The Costs of Executions

May 15, 1994

For the first time in 33 years, the state of Maryland is about to execute someone. All the appeals, delays, second thoughts, recriminations, prayers and curses will have been exhausted when a representative of the state injects John Thanos with three chemicals which, if things go as expected, will kill him in less than 2 minutes.

Things might not go as expected. When the state of Illinois executed John Wayne Gacy last Tuesday, the tube feeding the lethal cocktail into his bloodstream clogged. His dying took 18 minutes. Since Thanos will be the first Marylander executed by chemical injection, it would not be surprising if there are glitches in his case.

We cannot help but wonder what the reaction will be in the state to its first execution since June 9, 1961. For much of the past three decades, no one was executed here because of clever defense lawyering and judicial reticence. But we would like to believe that in those years the citizens of Maryland didn't really want their government to kill people. We would like to believe they still don't. We know from polls and legislative action that the people wanted and still want a death penalty statute. Still we wonder if that means they want it actually implemented. We hope they will be revulsed at an execution. We shall soon see.

We do not want see here anything like the spectacle in Illinois in the hours leading up to the execution of Gacy. People parading in clown suits. People chanting "John-nee! John-nee!" outside the prison where the execution took place. Commemorative and gag tee-shirts on sale to the throngs of the curious and thrill-seekers.

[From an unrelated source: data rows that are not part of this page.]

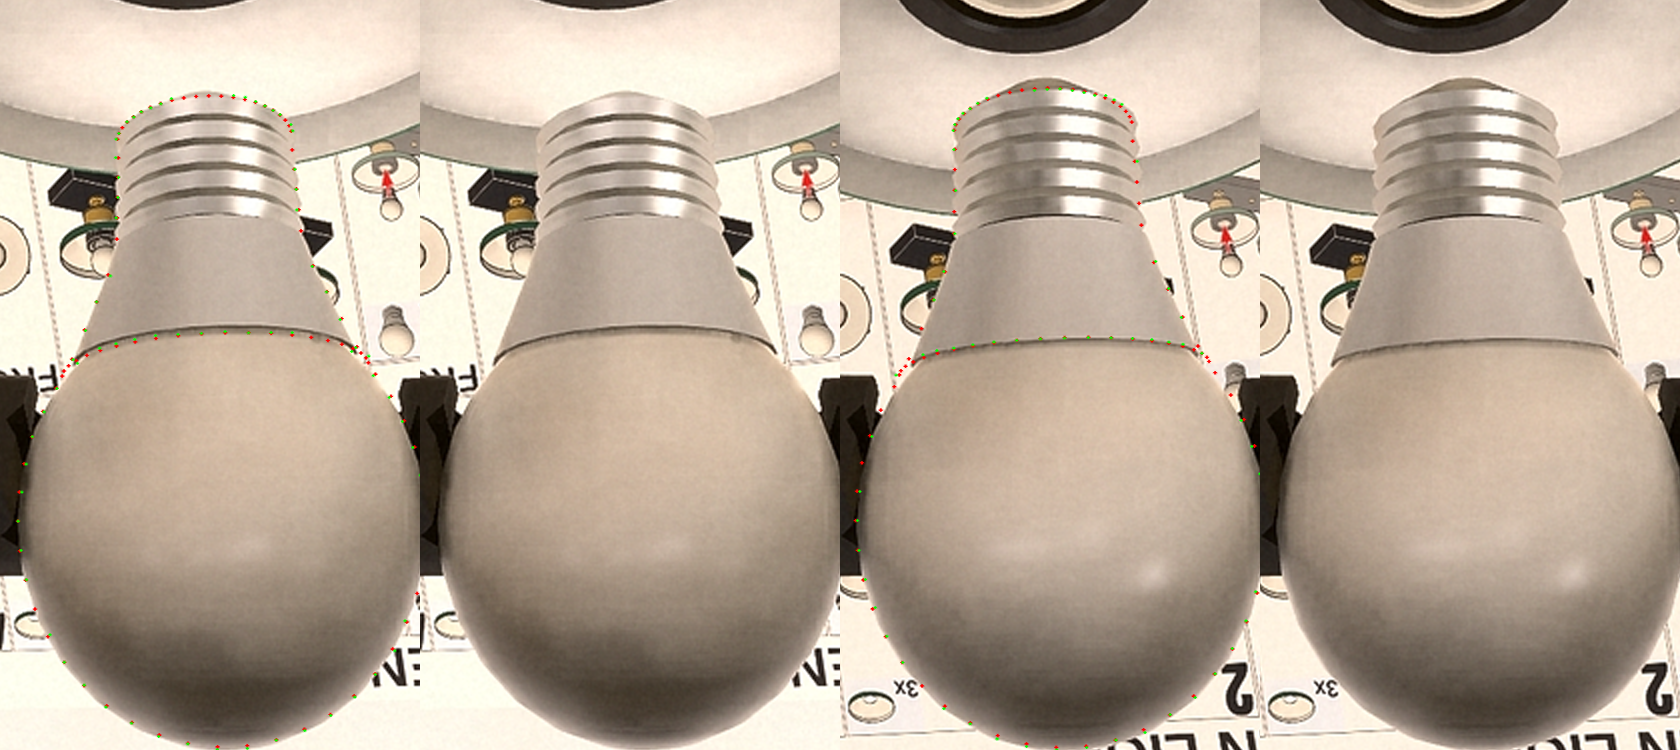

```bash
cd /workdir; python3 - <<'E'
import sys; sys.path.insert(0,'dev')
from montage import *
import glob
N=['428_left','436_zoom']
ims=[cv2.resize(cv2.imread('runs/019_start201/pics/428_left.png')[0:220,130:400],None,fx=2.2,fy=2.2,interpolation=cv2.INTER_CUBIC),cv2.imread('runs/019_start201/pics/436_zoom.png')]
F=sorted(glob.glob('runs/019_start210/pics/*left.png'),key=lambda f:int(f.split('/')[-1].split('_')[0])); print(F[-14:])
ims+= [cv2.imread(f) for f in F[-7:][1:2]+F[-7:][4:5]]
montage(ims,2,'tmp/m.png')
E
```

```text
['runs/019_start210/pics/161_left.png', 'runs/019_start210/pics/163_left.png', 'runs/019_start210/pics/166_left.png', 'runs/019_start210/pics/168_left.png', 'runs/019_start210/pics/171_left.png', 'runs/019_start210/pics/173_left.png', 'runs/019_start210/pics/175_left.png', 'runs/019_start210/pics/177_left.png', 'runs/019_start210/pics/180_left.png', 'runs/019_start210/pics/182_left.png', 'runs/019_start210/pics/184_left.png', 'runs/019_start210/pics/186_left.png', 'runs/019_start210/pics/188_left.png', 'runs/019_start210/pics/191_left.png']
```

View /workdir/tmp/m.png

Meanwhile, an entertainer, Phil Donahue, is trying to broadcast an execution on his television show. Live.

L This is Western civilization on the eve of the 21st century?

It is not out of sympathy for Thanos that we want to see him live. It is out of a belief that the death penalty is barbaric and harmful to society. This is an outmoded form of "justice" that should have been discarded years ago, and has been in many civilized nations -- and, indeed, in many states of this nation. Its use demeans and desensitizes all of us.

Nor does the death penality achieve two of the principal goals advocates promised and the Supreme Court endorsed. It doesn't deter other killers, as murder rates in Southern states which routinely employ the death penalty show. And it does not save a state a cent of the cost in housing a killer behind bars for life. That's because trial, conviction, sentencing and appellate review are so expensive in capital cases, as Gov. William Donald Schaefer's Commission on the Death Penalty reported last year. Other studies suggest it costs a state more overall when it has the death penalty.

That's in money. The cost to a state's moral authority can't be calculated.